Shifting Perception: The Lens Through Which We See
“We do not see things as they are; we see them as we are.”
It’s a quiet truth that explains a lot. Two people can go through the same moment and walk away with completely different feelings. One stays steady, the other unravels. Not because the facts were different, but because their internal lens—the way they’ve come to understand the world—filtered the moment in very different ways.
We don’t respond to events alone. We respond to what they mean to us. To the story we’ve attached. To the memories they stir.
Take a common example: someone cancels plans. For one person, it’s no big deal. For another, it hits a nerve. It feels like rejection. Maybe even abandonment. The difference isn’t the action—it’s what it evokes. And often, what it evokes isn’t about the present at all. It’s about something much older.
We all carry these patterns. The way we interpret the world is shaped by experience, memory, and the emotional frameworks we’ve developed over time. Many of these run quietly in the background. They’re not always obvious, but they influence everything.
Therapy is one of the few places where we get to slow down and actually look at that lens. Not to judge it, but to understand it. When you sit in a room with someone trained to notice those patterns, you start to hear the story behind the reaction.

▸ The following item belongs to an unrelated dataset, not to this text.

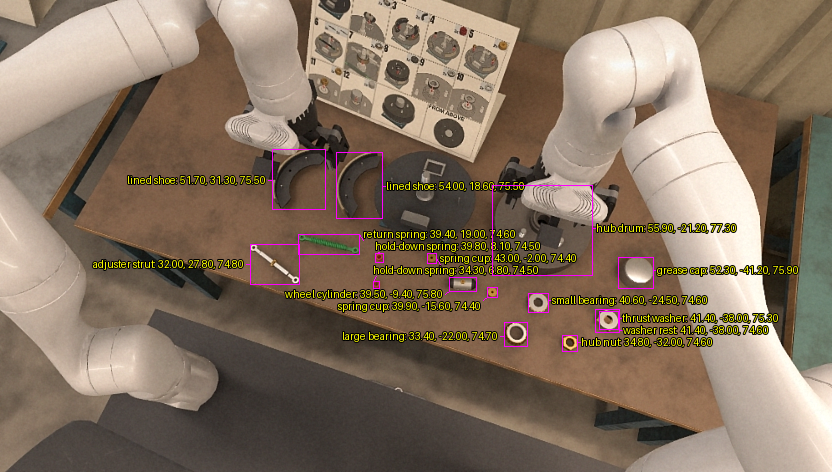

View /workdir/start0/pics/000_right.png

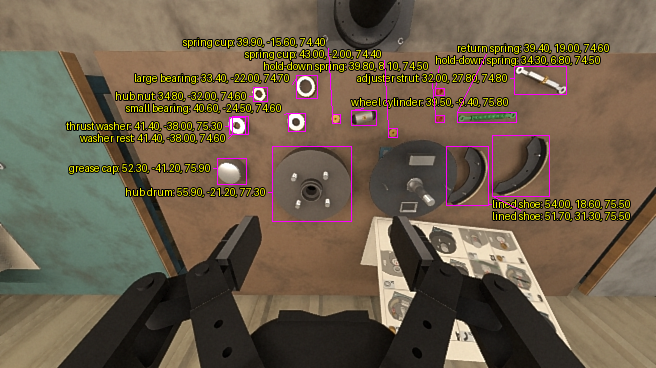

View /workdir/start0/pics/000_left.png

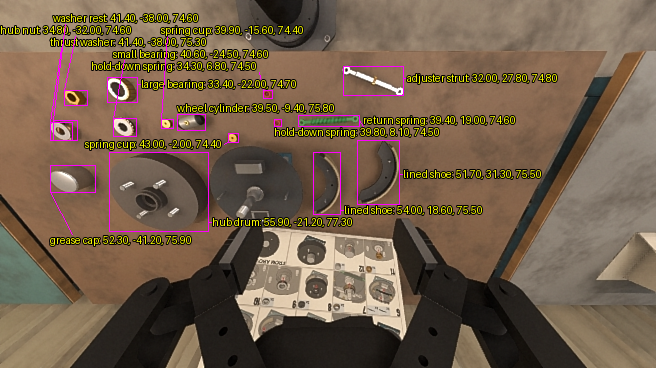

It might sound simple, but it can be deeply powerful. Instead of spiralling after someone pulls away, you can start to ask, “What is this bringing up for me?” You realise the feeling might be familiar. That it doesn’t belong entirely to now. With practice, you can start to respond differently. You don’t immediately assume rejection. You don’t immediately turn inward or lash out. You pause. You reflect.
This isn’t about denying your emotions. It’s about giving yourself more choice in how you meet them. That choice begins when you learn to see the difference between what’s happening and what you’ve come to expect from it.
In therapy, this is a steady process. You begin to recognise the moments where your interpretation might be shaped by an old belief. You notice the pull of old wounds and start to separate them from the present. That space, between stimulus and response, is where change becomes possible.
The goal isn’t to be detached or unaffected. The goal is to understand. To bring a little more awareness to the moments that pull you under. To choose how you respond, instead of being swept up in something that doesn’t feel like a choice at all.
This takes time. And it helps to have support while doing it. A therapist can walk with you as you untangle those automatic stories, gently asking questions that help shift the lens just enough to let in more clarity.
Eventually, something that once felt like a threat might just feel like a moment. The story softens. The reaction loosens its grip.
You can’t control every situation. But you can work with how you see it. And sometimes, seeing it differently is what allows you to move through it with a little more steadiness, a little more ease.